I think about you everyday....and pray for some peace for you. Take care.

Blondefabulous said...

All I got are hugs babe. Use them any time you want.

Bubblewench said...

Oh darlin. You bring me to tears. There is nothing I can say that will make any of this better. Just know that I love you, I'm here and sending you big big hugs.

Monique said...

Oh, sweetie, I'm so sorry you're going through this ... I went to counseling while I was getting divorced. Nowhere near the same situation but it helped tremendously. I'm sending healing thoughts and prayers your way.

LOVIN7 said...

I am SO sorry you are suffering so much Cozzie and I wish I could take away your pain. If putting all these thoughts and feelings in your blog for us to read helps YOU, then go for it and remember we are here for you ((HUGS))

Supa Dupa Fresh said...

Asking all those questions is part of Dr. Lecter's game with you. No one can answer them. No one can answer them on a GOOD day for a NORMAL (non-grieving) person.

NONE of us were married to saints.
NONE of us were perfect wives.
MANY of us had SERIOUS issues in our marriages.
But he gets sainted when he dies, and you get to deal with all the doody.
Or, he gets blamed for dying, but who cares, he's not here to take it. Maybe he WOULD apologize. But he's not here.
YOU ARE. And YOU matter to many people.

I HAVE been there, and I can guarantee you it WILL get better. But I can't say if the things that worked for me will work for you.

Some things that always work:
Taking care of your body.
Getting professional help.
Being with people who love you.
Being alone sometimes but NOT too often.
Going for a walk.

But it sucks, and it ain't easy. It will get easier but... THE ONLY WAY OUT IS THROUGH.

The fact that you are writing shows that you have one tool that works to give momentary peace (or something). So find some more. Take care. And write/tweet if you ever need someone new.

You're beautiful and you WILL survive.

X

Supa

Big Pissy said...

Kim,

I don't know what to say other than I am SO sorry you're going through this unbearable pain.

hard hugs,
Pissy

Coal Miner's Granddaughter said...

Hon, I don't have the answers for you. I've wondered every day for the last 11 years why I took my father's extreme personality changes and sudden, severe headaches as "his aging" when it was actually a brain tumor. A tumor that bled when he was placed on blood thinners. A tumor that killed him.

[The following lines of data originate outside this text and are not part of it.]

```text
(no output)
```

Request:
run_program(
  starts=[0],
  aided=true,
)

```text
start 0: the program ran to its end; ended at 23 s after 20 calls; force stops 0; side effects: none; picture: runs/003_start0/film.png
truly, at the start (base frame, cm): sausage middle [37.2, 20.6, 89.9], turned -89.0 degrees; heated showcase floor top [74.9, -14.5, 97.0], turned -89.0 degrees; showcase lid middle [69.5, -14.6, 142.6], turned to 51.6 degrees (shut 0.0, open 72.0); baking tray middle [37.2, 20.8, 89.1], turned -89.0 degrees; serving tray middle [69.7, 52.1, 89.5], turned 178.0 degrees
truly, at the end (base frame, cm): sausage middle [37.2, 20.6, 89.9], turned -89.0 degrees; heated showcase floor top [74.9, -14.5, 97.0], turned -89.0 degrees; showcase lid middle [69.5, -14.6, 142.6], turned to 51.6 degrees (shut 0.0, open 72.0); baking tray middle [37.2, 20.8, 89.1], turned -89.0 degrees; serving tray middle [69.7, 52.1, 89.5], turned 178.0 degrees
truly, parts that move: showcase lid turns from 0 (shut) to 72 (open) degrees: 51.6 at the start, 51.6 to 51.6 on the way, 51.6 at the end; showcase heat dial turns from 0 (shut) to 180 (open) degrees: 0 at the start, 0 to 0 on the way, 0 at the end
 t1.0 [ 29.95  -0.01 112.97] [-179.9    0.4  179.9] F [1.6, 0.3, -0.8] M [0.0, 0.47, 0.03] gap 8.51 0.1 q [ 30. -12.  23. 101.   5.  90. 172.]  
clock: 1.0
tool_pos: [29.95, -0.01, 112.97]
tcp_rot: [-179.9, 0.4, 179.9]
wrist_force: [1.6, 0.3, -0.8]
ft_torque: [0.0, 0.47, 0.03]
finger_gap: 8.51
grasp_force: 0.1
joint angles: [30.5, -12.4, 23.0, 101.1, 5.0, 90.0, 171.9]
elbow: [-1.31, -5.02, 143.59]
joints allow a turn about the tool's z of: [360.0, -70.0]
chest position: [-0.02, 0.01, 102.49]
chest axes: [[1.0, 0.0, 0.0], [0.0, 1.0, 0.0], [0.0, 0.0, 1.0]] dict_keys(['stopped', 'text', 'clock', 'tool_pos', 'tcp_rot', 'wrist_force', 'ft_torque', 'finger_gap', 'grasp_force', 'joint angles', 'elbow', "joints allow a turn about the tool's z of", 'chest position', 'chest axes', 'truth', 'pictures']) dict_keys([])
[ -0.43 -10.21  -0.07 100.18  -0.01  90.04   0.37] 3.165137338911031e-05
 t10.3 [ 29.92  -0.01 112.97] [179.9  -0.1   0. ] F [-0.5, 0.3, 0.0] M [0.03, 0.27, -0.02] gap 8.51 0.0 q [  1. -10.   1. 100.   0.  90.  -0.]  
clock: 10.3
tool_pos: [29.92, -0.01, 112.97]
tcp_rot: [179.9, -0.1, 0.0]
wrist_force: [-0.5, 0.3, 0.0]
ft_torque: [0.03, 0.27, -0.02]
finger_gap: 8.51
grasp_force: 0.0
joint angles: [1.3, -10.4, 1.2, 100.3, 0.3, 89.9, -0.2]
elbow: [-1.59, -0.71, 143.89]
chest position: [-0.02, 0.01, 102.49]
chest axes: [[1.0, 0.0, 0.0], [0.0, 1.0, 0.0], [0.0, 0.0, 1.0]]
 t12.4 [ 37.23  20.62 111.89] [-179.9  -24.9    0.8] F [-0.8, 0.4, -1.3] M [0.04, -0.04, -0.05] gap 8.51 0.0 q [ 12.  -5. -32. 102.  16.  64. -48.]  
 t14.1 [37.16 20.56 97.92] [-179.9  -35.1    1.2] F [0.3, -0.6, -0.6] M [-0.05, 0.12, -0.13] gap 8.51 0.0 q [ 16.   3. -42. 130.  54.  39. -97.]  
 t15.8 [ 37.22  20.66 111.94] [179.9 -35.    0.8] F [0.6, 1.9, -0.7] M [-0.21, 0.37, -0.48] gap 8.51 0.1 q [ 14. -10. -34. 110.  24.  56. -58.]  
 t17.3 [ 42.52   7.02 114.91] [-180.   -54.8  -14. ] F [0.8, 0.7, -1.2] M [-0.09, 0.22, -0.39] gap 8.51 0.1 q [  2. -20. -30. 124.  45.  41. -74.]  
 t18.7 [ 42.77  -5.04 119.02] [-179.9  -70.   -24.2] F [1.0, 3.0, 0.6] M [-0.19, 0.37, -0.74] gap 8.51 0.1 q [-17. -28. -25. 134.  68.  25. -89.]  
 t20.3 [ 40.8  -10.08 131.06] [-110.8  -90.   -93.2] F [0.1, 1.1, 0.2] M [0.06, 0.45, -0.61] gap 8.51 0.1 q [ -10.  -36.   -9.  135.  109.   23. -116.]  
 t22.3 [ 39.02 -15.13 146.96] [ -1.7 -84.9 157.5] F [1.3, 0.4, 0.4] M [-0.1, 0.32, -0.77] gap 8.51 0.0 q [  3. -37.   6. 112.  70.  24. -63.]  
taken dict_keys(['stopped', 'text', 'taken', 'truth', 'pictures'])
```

I don't have the answers to those questions, either. But, I can tell you, definitively, that your river will straighten, and calm, and the rough patches will only show up a couple of times a year. And it will get better.

And don't you dare feel guilty. Don't you dare.

Sending you much love.

TexasRaceLady said...

Kimmers, I've asked those questions for the last 20yrs about my mom.

You are NOT any different from anyone else who has suffered a loss. The fact that you are thinking these thoughts, proves that you working your way through this. Believe me, it won't happen overnight, or next month, or even next year.

It WILL get easier to live with. You WILL be less likely to dissolve into a meltdown.

You have a lot of company in your personal hell. Every human being on Earth is there --- at one time or another. You WILL climb out -- you are tougher than you think you are.

We are all Great Pretenders.

pipper said...

I wish I could just stop and give you a million hugs right now.

sybil law said...

xoxoxoxoxox!

Jon said...

That's a rough post. That juxtaposition of his picture and his stone is very powerful. I'm sorry that you're going through this. What a crazy long list of effed up questions to have to grapple with.